Anglicans have been ousted from all the churches and schools in Malvern, except for Little Malvern priory which is fighting a merger with other parishes with the support of its independent financial income and the Anglican agitators hiding out in the commons of Castlemorton, and Birtsmorton. Anglican forces also infest the Eastnor estate to the west of the hills.

These more wild areas are also home to a number of bandit gangs that are being paid to help smuggle arms over the hills. Conversely, the BUF are also paying them to carry out less pleasant tasks !

The final wild card in all this is Hailie Sellasie, the exiled Ethiopian Emperor. With his daughters at Clarendon School, he has sought refuge in The Abbey Hotel in Great Malvern itself. As a guest of the King, he has managed to establish a platoon of Ethiopian Askaris and Royalist bodyguards for “protection”. Naturally, they are at odds with the BUF troops given Mosely’s current admiration for Mussollini’s fascist regime.

Weird Stuff

For those interested in RPGing, or supernatural stuff, then here are a few ideas !
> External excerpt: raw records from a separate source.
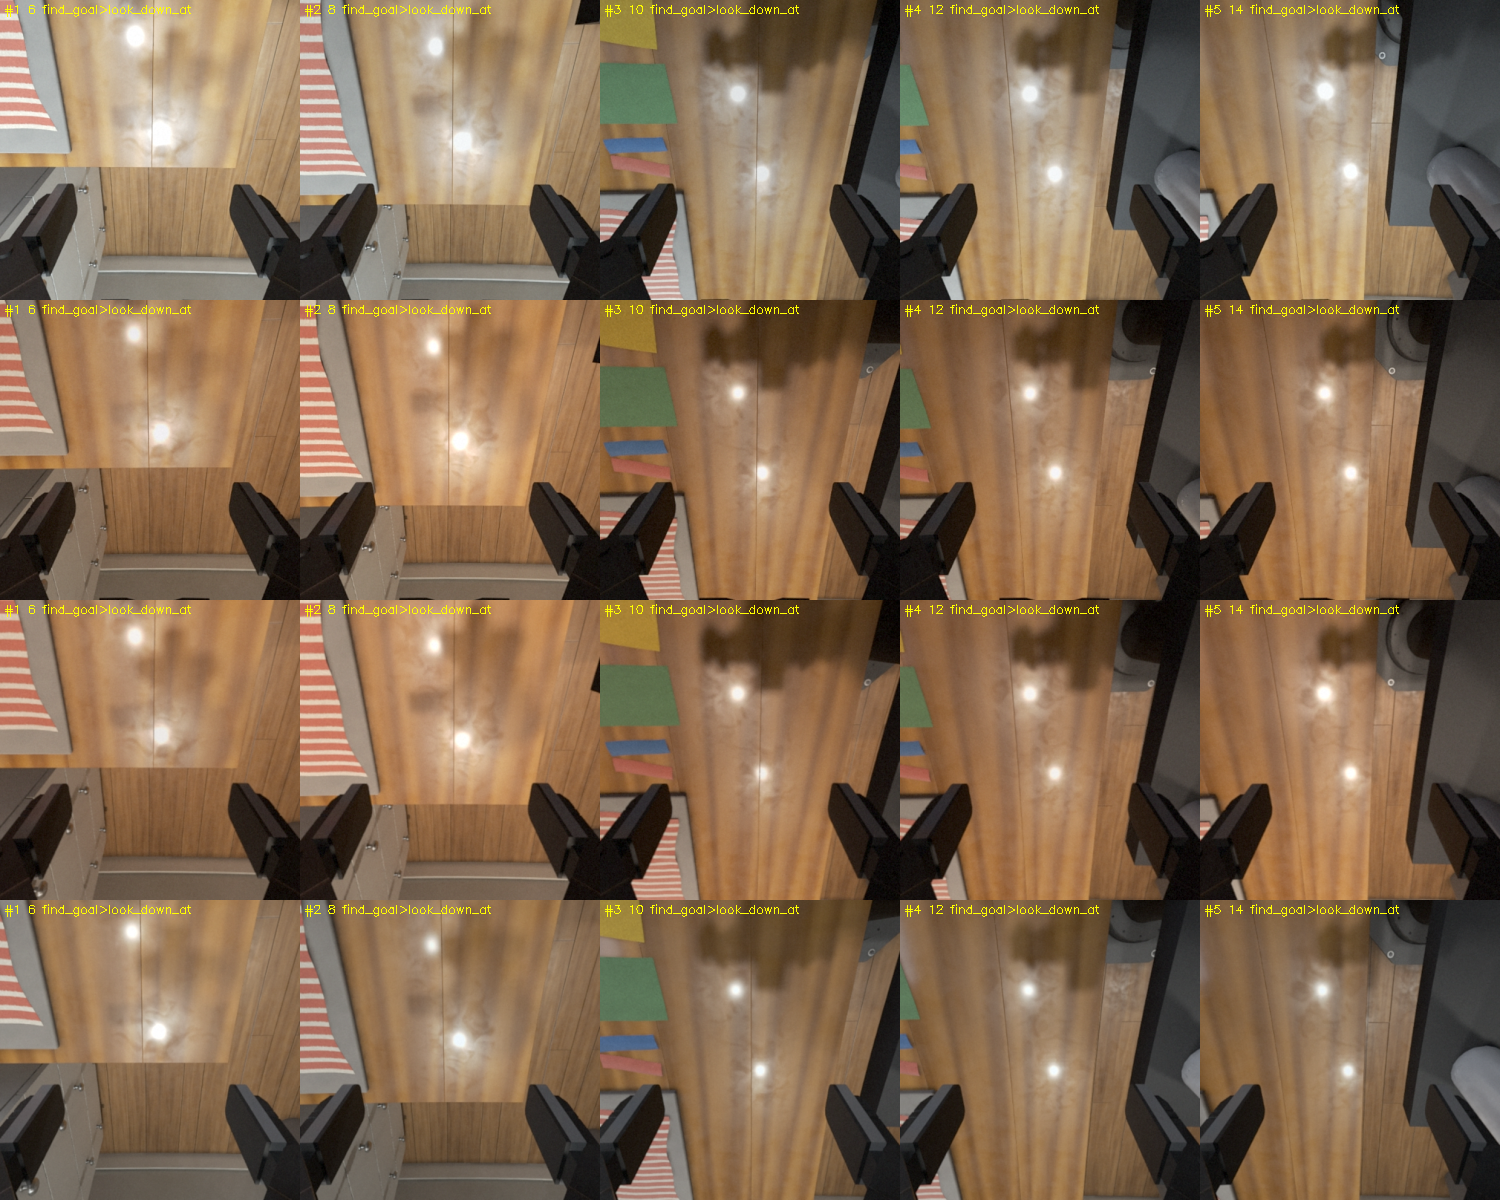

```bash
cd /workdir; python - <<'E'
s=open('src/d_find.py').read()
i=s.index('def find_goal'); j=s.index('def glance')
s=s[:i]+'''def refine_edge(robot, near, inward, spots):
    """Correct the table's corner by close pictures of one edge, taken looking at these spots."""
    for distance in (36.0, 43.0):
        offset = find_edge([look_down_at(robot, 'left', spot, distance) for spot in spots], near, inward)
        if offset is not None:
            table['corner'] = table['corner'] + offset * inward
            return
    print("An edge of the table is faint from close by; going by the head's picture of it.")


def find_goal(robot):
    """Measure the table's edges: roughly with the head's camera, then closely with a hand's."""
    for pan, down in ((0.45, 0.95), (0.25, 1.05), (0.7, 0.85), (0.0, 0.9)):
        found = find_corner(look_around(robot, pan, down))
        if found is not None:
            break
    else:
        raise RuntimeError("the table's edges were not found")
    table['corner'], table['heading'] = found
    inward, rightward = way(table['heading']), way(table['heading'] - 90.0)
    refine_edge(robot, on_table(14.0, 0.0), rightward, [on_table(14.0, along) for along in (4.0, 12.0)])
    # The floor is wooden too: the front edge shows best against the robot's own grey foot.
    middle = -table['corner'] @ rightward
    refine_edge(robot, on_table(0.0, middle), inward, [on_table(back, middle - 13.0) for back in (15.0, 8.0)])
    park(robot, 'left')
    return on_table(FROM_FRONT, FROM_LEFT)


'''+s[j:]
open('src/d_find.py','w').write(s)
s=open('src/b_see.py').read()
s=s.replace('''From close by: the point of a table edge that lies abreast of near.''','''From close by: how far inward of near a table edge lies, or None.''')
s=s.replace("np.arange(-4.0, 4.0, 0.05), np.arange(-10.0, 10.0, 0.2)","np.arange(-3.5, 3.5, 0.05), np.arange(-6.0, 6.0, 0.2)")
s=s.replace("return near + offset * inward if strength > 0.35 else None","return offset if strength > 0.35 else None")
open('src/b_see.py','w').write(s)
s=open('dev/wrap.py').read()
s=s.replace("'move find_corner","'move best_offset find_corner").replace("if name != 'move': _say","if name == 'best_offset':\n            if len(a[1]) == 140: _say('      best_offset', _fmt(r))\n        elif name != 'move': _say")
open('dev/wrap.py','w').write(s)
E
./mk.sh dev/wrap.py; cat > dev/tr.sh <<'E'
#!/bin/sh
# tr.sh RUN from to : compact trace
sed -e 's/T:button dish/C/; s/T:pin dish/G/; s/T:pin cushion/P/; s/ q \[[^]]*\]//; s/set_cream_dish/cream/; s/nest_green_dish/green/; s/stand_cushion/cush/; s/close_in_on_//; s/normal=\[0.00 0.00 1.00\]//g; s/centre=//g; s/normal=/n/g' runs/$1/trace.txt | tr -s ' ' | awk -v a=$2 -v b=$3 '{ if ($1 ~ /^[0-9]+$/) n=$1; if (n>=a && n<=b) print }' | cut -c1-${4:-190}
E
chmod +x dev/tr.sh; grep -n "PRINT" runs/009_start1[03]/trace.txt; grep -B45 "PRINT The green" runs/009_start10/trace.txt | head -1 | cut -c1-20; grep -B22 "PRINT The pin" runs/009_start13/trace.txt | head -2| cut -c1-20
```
  • Aleister Crowley went to school at the Malvern Boys’ College. In the midst of the war he returns for reasons unexplained.
  • Alfred Watkins, author of “Early British Trackways” and the “Old Straight Track” was a proponent of Ley Lines and mapped many of his Ley Lines in this area as is shown in his first book (see Plates XII, XIV, and XV of Early British Trackways).
  • Watkins’s theories have been adapted by later writers. Some of his ideas were taken up by the occultist Dion Fortune who featured them in her 1936 novel The Goat-footed God (think Shub Niggurath). And oh, those wassailling rituals, all about fertility and tress…er…
  • C. S. Lewis and J. R. R. Tolkien are among the authors that have frequented Malvern. Legend states that, after drinking in a Malvern pub one winter evening, they were walking home when it started to snow. They saw a lamp post shining out through the snow and Lewis turned to his friends and said “that would make a very nice opening line to a book”. Lewis’ book The Lion, the Witch and the Wardrobe later used that image as the characters enter the realm of Narnia. (NB: Malvern still has many of its Victorian street gas lamps in working order even today).
  • That Scarecrow, it didn’t move – did it ? Though it must be said that farmer Jed Tinsel does have a knack of making realistic scarecrows.

Scenarios

Following ideas for scenarios:

  • Anglican/Bandit or Socialist forces try to force their way over the Malverns against BUF/MHC or Royalist blockades – narrow rural battlefield.
  • Raids by Anglican/bandit forces on BUF/Royalist outposts on the Malverns – rural hills.
  • Patrols by BUF/MHC surprise Anglican/Bandit forces and lead to a running fight.
  • Confrontation between BUF and LDV/MHC patrols.
  • Confrontation between BUF and Ethiopians – probably urban, though there is an anecdote that some British troops had to rescue the Ethiopian princesses from a flock of sheep on the hills one time (anyone seen the film Black Sheep ?).
  • BUF & Royalist forces sweep through the area, Anglican, Bandits and LDV fight them.
  • Skirmish between BUF and locals at a festival, both sides have problems with drunkenness.
  • Anglican/Socialist raid on Madresfield court.
  • Royalists attack BUF units to oust them from key points.
  • MHC attack BUF units to oust them from key points on the Hills.
  • Socialists attack the Britich Camp resevoir and are attacked by the BUF.
  • BUF troops raid Eastnor to remove Anglican/Bandit groups.
  • HRH, takes a walk on the Malverns/through the town, and is subject to an attack.
  • The bottling plant for Malvern Water in Colwall, that HRH uses whenever abroad is attacked by Anglican/Socialist/A N Other forces in an attempt to poison the bottles and kill HRH.

Special Rules

With Warhammer: The Great War rules in mind, the MHC counts as LDV, but MUST have 1 Scout Platoon in their core company platoons, and MAY take a second Scout Platoon.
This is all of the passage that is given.